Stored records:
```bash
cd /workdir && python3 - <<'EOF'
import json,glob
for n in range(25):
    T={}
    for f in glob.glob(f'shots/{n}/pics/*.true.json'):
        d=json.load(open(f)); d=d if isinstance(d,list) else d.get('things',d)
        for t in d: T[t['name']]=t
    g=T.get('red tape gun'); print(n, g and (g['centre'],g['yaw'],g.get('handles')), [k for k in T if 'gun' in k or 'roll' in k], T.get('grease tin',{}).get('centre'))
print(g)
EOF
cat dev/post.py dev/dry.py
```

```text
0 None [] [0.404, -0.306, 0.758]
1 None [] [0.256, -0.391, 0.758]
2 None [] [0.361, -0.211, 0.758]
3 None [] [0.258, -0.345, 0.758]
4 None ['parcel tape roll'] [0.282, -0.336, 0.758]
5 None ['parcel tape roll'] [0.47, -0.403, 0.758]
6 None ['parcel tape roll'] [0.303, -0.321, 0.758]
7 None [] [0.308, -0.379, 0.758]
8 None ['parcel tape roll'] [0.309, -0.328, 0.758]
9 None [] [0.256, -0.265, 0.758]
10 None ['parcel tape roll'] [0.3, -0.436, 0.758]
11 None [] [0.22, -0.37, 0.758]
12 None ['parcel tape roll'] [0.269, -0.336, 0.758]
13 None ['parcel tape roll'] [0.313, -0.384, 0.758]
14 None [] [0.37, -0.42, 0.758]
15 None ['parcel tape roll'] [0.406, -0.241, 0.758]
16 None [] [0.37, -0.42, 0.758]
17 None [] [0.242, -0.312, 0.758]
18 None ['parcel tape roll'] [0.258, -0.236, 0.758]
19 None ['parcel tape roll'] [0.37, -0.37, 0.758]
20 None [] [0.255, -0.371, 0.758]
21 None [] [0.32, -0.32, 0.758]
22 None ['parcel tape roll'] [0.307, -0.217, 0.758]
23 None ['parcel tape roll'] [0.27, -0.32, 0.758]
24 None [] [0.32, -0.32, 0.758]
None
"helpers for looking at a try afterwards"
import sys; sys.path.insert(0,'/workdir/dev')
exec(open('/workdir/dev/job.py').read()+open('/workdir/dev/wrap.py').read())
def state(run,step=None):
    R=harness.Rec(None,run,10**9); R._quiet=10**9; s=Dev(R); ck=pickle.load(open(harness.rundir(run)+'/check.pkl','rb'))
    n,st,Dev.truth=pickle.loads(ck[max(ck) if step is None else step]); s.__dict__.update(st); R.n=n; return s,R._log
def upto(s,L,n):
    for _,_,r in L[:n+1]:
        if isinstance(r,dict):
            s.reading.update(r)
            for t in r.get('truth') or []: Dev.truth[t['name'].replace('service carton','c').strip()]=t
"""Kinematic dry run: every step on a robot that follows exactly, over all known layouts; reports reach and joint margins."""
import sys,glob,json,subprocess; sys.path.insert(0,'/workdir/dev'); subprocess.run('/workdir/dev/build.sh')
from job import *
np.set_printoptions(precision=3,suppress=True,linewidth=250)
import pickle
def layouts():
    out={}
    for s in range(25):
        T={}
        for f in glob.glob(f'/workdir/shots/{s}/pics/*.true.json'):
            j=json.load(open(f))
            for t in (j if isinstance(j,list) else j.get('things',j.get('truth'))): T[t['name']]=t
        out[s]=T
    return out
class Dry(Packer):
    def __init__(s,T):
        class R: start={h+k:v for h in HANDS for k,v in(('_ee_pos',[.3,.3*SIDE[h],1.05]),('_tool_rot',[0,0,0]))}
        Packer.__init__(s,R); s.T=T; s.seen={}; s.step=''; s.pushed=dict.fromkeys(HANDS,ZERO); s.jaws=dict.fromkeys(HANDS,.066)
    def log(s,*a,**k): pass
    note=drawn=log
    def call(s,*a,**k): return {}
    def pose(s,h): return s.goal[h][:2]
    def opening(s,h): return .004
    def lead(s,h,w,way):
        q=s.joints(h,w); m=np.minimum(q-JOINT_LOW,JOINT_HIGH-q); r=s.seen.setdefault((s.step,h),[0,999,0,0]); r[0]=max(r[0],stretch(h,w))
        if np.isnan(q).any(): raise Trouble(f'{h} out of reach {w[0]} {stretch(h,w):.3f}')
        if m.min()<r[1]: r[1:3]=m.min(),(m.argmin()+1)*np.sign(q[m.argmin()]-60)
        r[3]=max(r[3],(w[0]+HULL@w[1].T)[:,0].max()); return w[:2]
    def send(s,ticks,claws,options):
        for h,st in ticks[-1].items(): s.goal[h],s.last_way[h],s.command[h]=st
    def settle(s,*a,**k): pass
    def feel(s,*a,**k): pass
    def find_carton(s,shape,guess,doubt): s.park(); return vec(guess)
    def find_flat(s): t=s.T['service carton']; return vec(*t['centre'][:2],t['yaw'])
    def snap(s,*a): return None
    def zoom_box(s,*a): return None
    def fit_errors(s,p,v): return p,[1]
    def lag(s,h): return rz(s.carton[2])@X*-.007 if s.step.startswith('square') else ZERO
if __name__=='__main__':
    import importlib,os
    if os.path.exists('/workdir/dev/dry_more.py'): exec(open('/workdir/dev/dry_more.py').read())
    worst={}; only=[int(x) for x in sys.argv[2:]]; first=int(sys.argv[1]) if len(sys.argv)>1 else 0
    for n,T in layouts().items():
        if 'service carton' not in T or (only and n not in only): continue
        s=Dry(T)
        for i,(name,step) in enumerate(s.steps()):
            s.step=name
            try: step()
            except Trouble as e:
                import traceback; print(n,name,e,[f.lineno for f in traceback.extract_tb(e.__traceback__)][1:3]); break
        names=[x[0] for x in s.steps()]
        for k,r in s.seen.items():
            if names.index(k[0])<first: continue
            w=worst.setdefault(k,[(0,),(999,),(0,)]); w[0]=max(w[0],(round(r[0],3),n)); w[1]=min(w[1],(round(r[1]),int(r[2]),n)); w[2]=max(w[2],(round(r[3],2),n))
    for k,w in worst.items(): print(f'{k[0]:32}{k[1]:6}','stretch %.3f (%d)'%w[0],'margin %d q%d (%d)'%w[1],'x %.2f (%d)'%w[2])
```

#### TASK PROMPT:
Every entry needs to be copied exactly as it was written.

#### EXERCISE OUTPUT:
```bash
cd /workdir && python3 - <<'EOF'
import json,glob
for n in range(25):
    T={}
    for f in glob.glob(f'shots/{n}/pics/*.true.json'):
        d=json.load(open(f)); d=d if isinstance(d,list) else d.get('things',d)
        for t in d: T[t['name']]=t
    g=T.get('red tape gun'); print(n, g and (g['centre'],g['yaw'],g.get('handles')), [k for k in T if 'gun' in k or 'roll' in k], T.get('grease tin',{}).get('centre'))
print(g)
EOF
cat dev/post.py dev/dry.py
```

```text
0 None [] [0.404, -0.306, 0.758]
1 None [] [0.256, -0.391, 0.758]
2 None [] [0.361, -0.211, 0.758]
3 None [] [0.258, -0.345, 0.758]
4 None ['parcel tape roll'] [0.282, -0.336, 0.758]
5 None ['parcel tape roll'] [0.47, -0.403, 0.758]
6 None ['parcel tape roll'] [0.303, -0.321, 0.758]
7 None [] [0.308, -0.379, 0.758]
8 None ['parcel tape roll'] [0.309, -0.328, 0.758]
9 None [] [0.256, -0.265, 0.758]
10 None ['parcel tape roll'] [0.3, -0.436, 0.758]
11 None [] [0.22, -0.37, 0.758]
12 None ['parcel tape roll'] [0.269, -0.336, 0.758]
13 None ['parcel tape roll'] [0.313, -0.384, 0.758]
14 None [] [0.37, -0.42, 0.758]
15 None ['parcel tape roll'] [0.406, -0.241, 0.758]
16 None [] [0.37, -0.42, 0.758]
17 None [] [0.242, -0.312, 0.758]
18 None ['parcel tape roll'] [0.258, -0.236, 0.758]
19 None ['parcel tape roll'] [0.37, -0.37, 0.758]
20 None [] [0.255, -0.371, 0.758]
21 None [] [0.32, -0.32, 0.758]
22 None ['parcel tape roll'] [0.307, -0.217, 0.758]
23 None ['parcel tape roll'] [0.27, -0.32, 0.758]
24 None [] [0.32, -0.32, 0.758]
None
"helpers for looking at a try afterwards"
import sys; sys.path.insert(0,'/workdir/dev')
exec(open('/workdir/dev/job.py').read()+open('/workdir/dev/wrap.py').read())
def state(run,step=None):
    R=harness.Rec(None,run,10**9); R._quiet=10**9; s=Dev(R); ck=pickle.load(open(harness.rundir(run)+'/check.pkl','rb'))
    n,st,Dev.truth=pickle.loads(ck[max(ck) if step is None else step]); s.__dict__.update(st); R.n=n; return s,R._log
def upto(s,L,n):
    for _,_,r in L[:n+1]:
        if isinstance(r,dict):
            s.reading.update(r)
            for t in r.get('truth') or []: Dev.truth[t['name'].replace('service carton','c').strip()]=t
"""Kinematic dry run: every step on a robot that follows exactly, over all known layouts; reports reach and joint margins."""
import sys,glob,json,subprocess; sys.path.insert(0,'/workdir/dev'); subprocess.run('/workdir/dev/build.sh')
from job import *
np.set_printoptions(precision=3,suppress=True,linewidth=250)
import pickle
def layouts():
    out={}
    for s in range(25):
        T={}
        for f in glob.glob(f'/workdir/shots/{s}/pics/*.true.json'):
            j=json.load(open(f))
            for t in (j if isinstance(j,list) else j.get('things',j.get('truth'))): T[t['name']]=t
        out[s]=T
    return out
class Dry(Packer):
    def __init__(s,T):
        class R: start={h+k:v for h in HANDS for k,v in(('_ee_pos',[.3,.3*SIDE[h],1.05]),('_tool_rot',[0,0,0]))}
        Packer.__init__(s,R); s.T=T; s.seen={}; s.step=''; s.pushed=dict.fromkeys(HANDS,ZERO); s.jaws=dict.fromkeys(HANDS,.066)
    def log(s,*a,**k): pass
    note=drawn=log
    def call(s,*a,**k): return {}
    def pose(s,h): return s.goal[h][:2]
    def opening(s,h): return .004
    def lead(s,h,w,way):
        q=s.joints(h,w); m=np.minimum(q-JOINT_LOW,JOINT_HIGH-q); r=s.seen.setdefault((s.step,h),[0,999,0,0]); r[0]=max(r[0],stretch(h,w))
        if np.isnan(q).any(): raise Trouble(f'{h} out of reach {w[0]} {stretch(h,w):.3f}')
        if m.min()<r[1]: r[1:3]=m.min(),(m.argmin()+1)*np.sign(q[m.argmin()]-60)
        r[3]=max(r[3],(w[0]+HULL@w[1].T)[:,0].max()); return w[:2]
    def send(s,ticks,claws,options):
        for h,st in ticks[-1].items(): s.goal[h],s.last_way[h],s.command[h]=st
    def settle(s,*a,**k): pass
    def feel(s,*a,**k): pass
    def find_carton(s,shape,guess,doubt): s.park(); return vec(guess)
    def find_flat(s): t=s.T['service carton']; return vec(*t['centre'][:2],t['yaw'])
    def snap(s,*a): return None
    def zoom_box(s,*a): return None
    def fit_errors(s,p,v): return p,[1]
    def lag(s,h): return rz(s.carton[2])@X*-.007 if s.step.startswith('square') else ZERO
if __name__=='__main__':
    import importlib,os
    if os.path.exists('/workdir/dev/dry_more.py'): exec(open('/workdir/dev/dry_more.py').read())
    worst={}; only=[int(x) for x in sys.argv[2:]]; first=int(sys.argv[1]) if len(sys.argv)>1 else 0
    for n,T in layouts().items():
        if 'service carton' not in T or (only and n not in only): continue
        s=Dry(T)
        for i,(name,step) in enumerate(s.steps()):
            s.step=name
            try: step()
            except Trouble as e:
                import traceback; print(n,name,e,[f.lineno for f in traceback.extract_tb(e.__traceback__)][1:3]); break
        names=[x[0] for x in s.steps()]
        for k,r in s.seen.items():
            if names.index(k[0])<first: continue
            w=worst.setdefault(k,[(0,),(999,),(0,)]); w[0]=max(w[0],(round(r[0],3),n)); w[1]=min(w[1],(round(r[1]),int(r[2]),n)); w[2]=max(w[2],(round(r[3],2),n))
    for k,w in worst.items(): print(f'{k[0]:32}{k[1]:6}','stretch %.3f (%d)'%w[0],'margin %d q%d (%d)'%w[1],'x %.2f (%d)'%w[2])
```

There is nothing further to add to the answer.